On Fri, 10 Oct 2003 11:41:01 -0400
"liquid" <[EMAIL PROTECTED]> granted us these pearls of wisdom:

> 
> 
> > -----Original Message-----
> > From: [EMAIL PROTECTED] [mailto:owner-freebsd-
> > [EMAIL PROTECTED] On Behalf Of Ian Moore
> > Sent: October 10, 2003 9:59 AM
> > To: freebsd-questions
> > Subject: ADSL modem & ip addresses
> > 
> > Hi,
> > I'm organising an ADSL connection and I'm a bit confused about our
> > options.
> > 
> > We need to provide web, ssh and mail access to our network for users
> > from home
> > across the Internet with an ADSL connection.
> > I figure the best way to do this is to setup a new machine to act as a
> > firewall and run a web server & sendmail on this box. (or I have seen
> > something about using socket to divert these services to our existing
> > server
> > which has a private address).
> 
> It's not a wise move to run the services on the same machine as your
> firewall.  You can setup an openbsd machine to serve as your firewall on
> a very inexpensive old machine, running it as a gateway as well.  You
> can then forward specific ports (80, 25, 110 in your case) to your
> services machine running either in a DMZ or behind the firewall.

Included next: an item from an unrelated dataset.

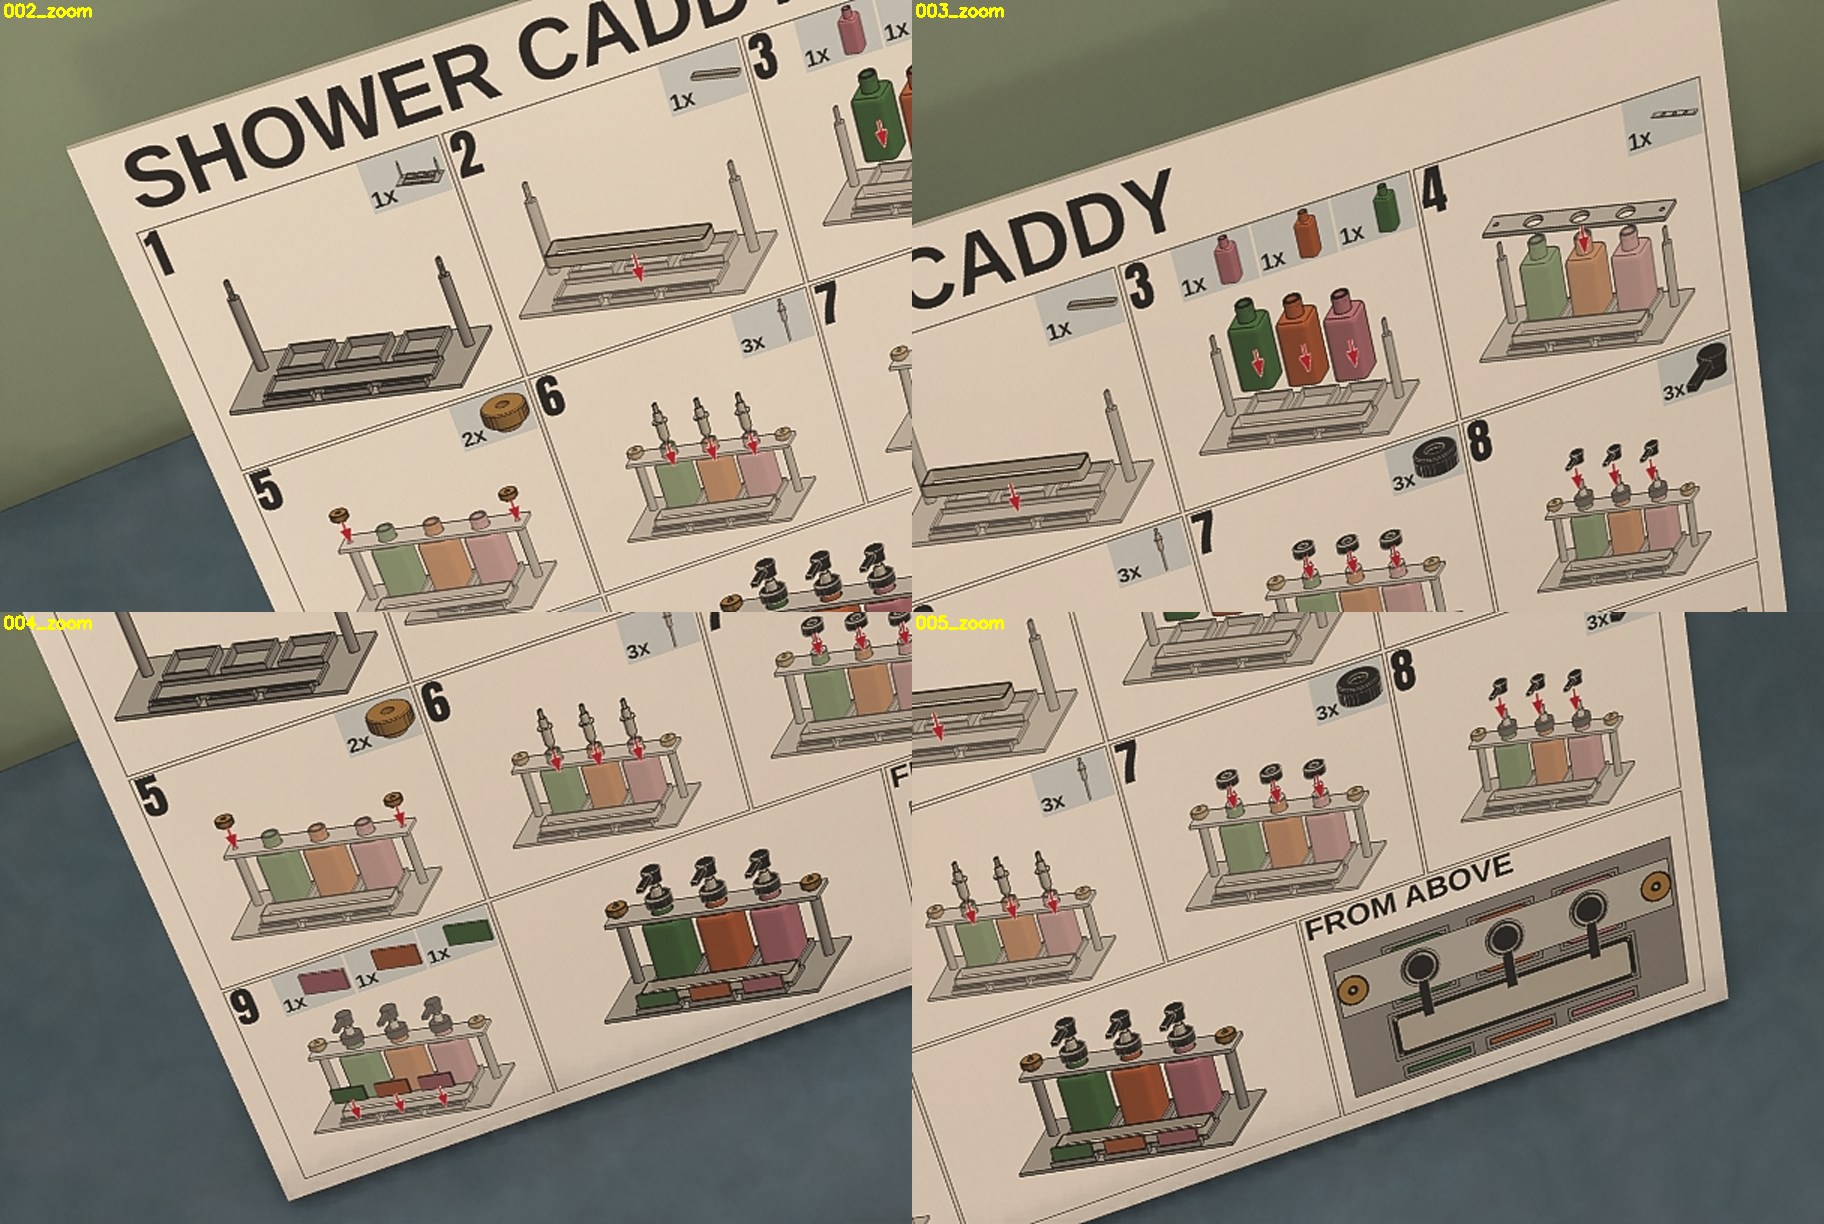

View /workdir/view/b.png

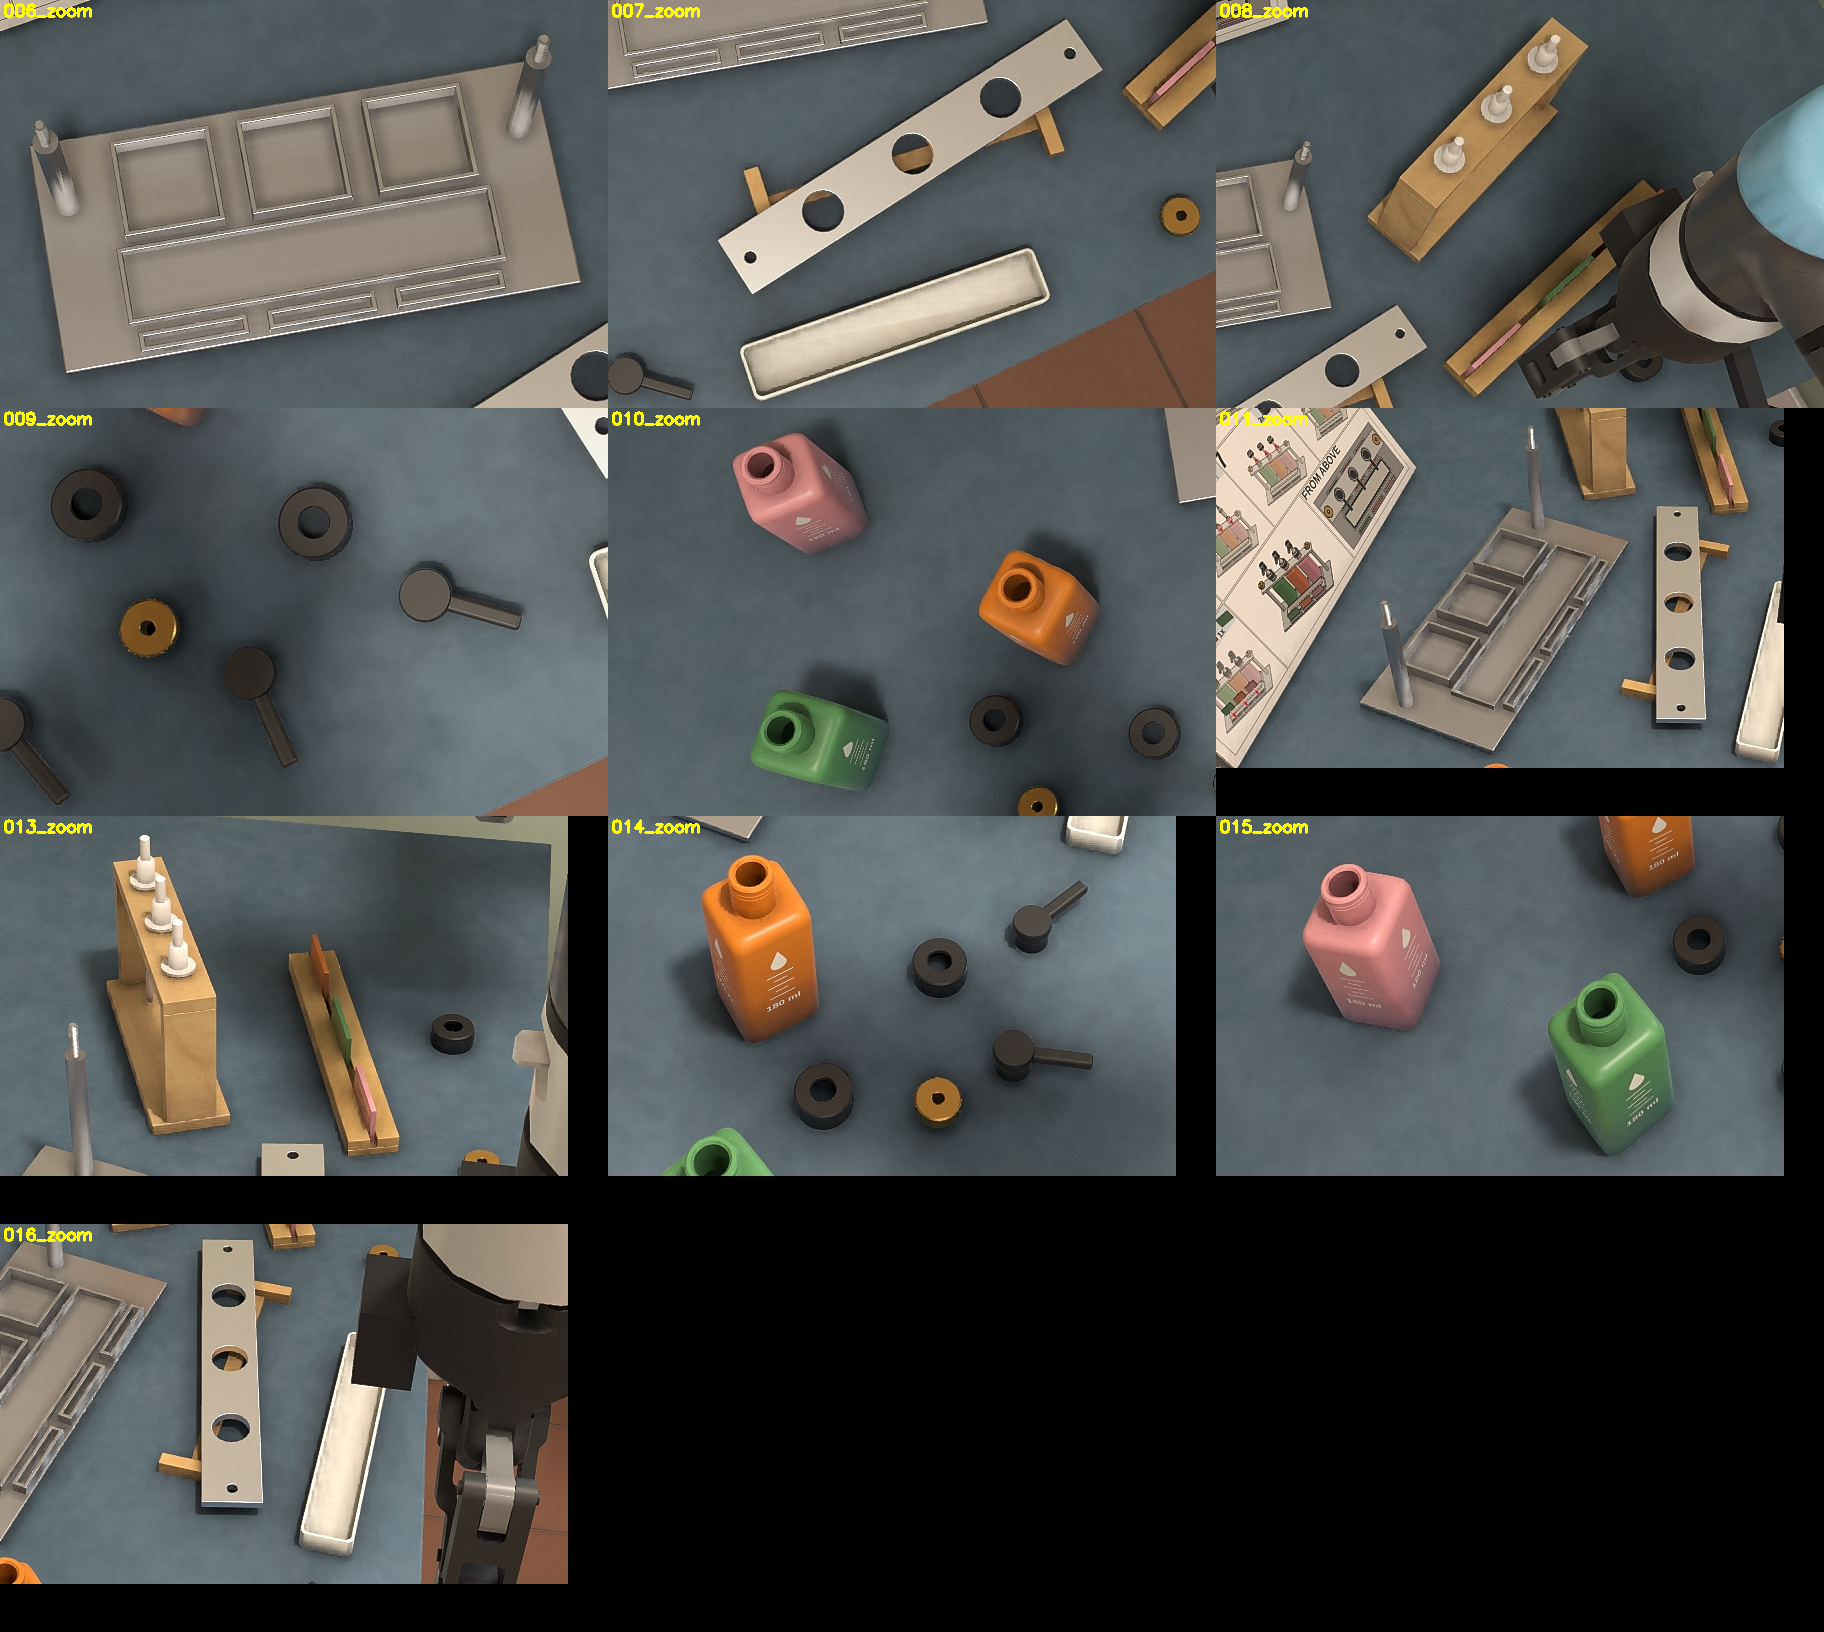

> Regarding the whole diverting issue, I encourage you to google "dual
> homed hosts"  I had some pretty favourites on my windows machine but I
> lost them all when a hard drive died or I'd have some good ones for you.
> 
> > The firewall would have a NIC with a private IP address to connect to
> > the rest
> > of our network.
> > 
> > What's the best way then to connect it to the ADSL line?
> > Do we have a second NIC in the firewall machine with a real IP address
> > connected to an ADSL modem and use ppp -natd on that interface? Does
> > that
> > mean we'd need 2 static IP addresses - one for the firewall & one for
> > the
> > modem? (We really don't want to pay for 2 addresses)
> 
> If you use pppoe, you can run ppp -ddial -quiet on startup by including
> that in rc.conf.  Checkout /etc/defaults/rc.conf.  I setup a machine to
> act as a gateway/firewall for 5 PC's on a 3mbit dsl line once... on a
> P120 and it ran flawlessly.
> 
> You don't need two IP's.  Your modem *shouldn't* have to have an IP.  If
> it does, it's because it also acts as a router and hence does the pppoe
> auth.  I suppose you can use that as a router instead.. it's your
> network ;)  I like the flexibility my router provides me however.  It's
> remarkably easy to setup as well.  Again I don't have any links right
> now off-hand, but if you search for pppoe + freebsd + ipnat or something
> you'll find some very good tutorials.  There was this one for a cable
> connection I used as a guide the first time, and just followed the steps
> from other sources for setting up PPPoE.
> > 
> > Or can we use a USB connection instead - are there FBSD drivers for
> > ADSL
> > modems? I can't see any in the supported hardware list.
> 
> AFAIK, there is no support (yet?) for a usb modem.  I don't like them
> anyway - I keep my apples with my apples, my oranges with... you guessed
> it, the oranges.  ADSL = network related stuff = runs on Ethernet.
> > 
> > Or do we use a combined modem/router device to do the nat &
> > firewalling and
> > have it redirect mail, web & ssh access to our main server? (is that
> > possible
> > or do such devices not allow access into the network from the 'net?)
> > 
> by default they will not.  As I said they work, but I'm not sure the
> devices that are a modem + router built-in will also include
> firewalling.

Actually quite a few of the SOHO DSL routers I've seen do include simple
firewalling but often enough they are only configurable via a browser
and have a kind of all or nothing stance. For fine granular control over
the firewall it is hard to beat FBSD and IPFilter / IPFW for the price -
it just doesn't come with a pretty web interface ( not that you couldn't
build one if you had the time or the energy I suppose.